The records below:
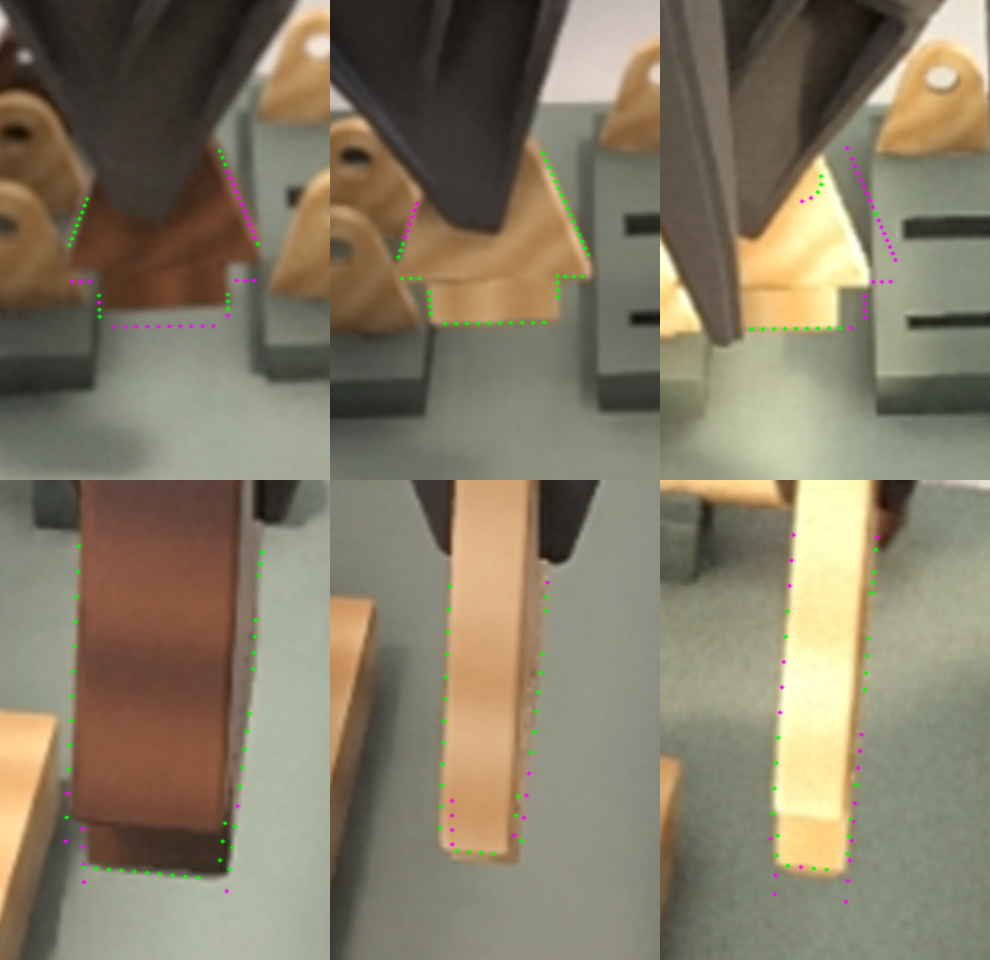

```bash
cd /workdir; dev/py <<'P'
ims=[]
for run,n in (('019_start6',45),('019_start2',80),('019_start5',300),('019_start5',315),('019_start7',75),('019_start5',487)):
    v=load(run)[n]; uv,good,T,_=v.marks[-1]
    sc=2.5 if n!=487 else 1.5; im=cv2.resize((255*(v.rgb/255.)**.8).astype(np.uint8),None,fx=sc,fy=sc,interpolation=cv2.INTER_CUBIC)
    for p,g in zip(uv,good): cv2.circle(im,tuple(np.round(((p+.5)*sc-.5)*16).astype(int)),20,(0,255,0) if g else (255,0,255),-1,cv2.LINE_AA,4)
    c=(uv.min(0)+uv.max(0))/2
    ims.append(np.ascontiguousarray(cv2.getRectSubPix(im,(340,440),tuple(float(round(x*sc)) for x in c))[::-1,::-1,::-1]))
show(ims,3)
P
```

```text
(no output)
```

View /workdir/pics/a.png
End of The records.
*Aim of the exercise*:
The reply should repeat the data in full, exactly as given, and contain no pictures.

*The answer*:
```bash
cd /workdir; dev/py <<'P'
ims=[]
for run,n in (('019_start6',45),('019_start2',80),('019_start5',300),('019_start5',315),('019_start7',75),('019_start5',487)):
    v=load(run)[n]; uv,good,T,_=v.marks[-1]
    sc=2.5 if n!=487 else 1.5; im=cv2.resize((255*(v.rgb/255.)**.8).astype(np.uint8),None,fx=sc,fy=sc,interpolation=cv2.INTER_CUBIC)
    for p,g in zip(uv,good): cv2.circle(im,tuple(np.round(((p+.5)*sc-.5)*16).astype(int)),20,(0,255,0) if g else (255,0,255),-1,cv2.LINE_AA,4)
    c=(uv.min(0)+uv.max(0))/2
    ims.append(np.ascontiguousarray(cv2.getRectSubPix(im,(340,440),tuple(float(round(x*sc)) for x in c))[::-1,::-1,::-1]))
show(ims,3)
P
```

```text
(no output)
```

View /workdir/pics/a.png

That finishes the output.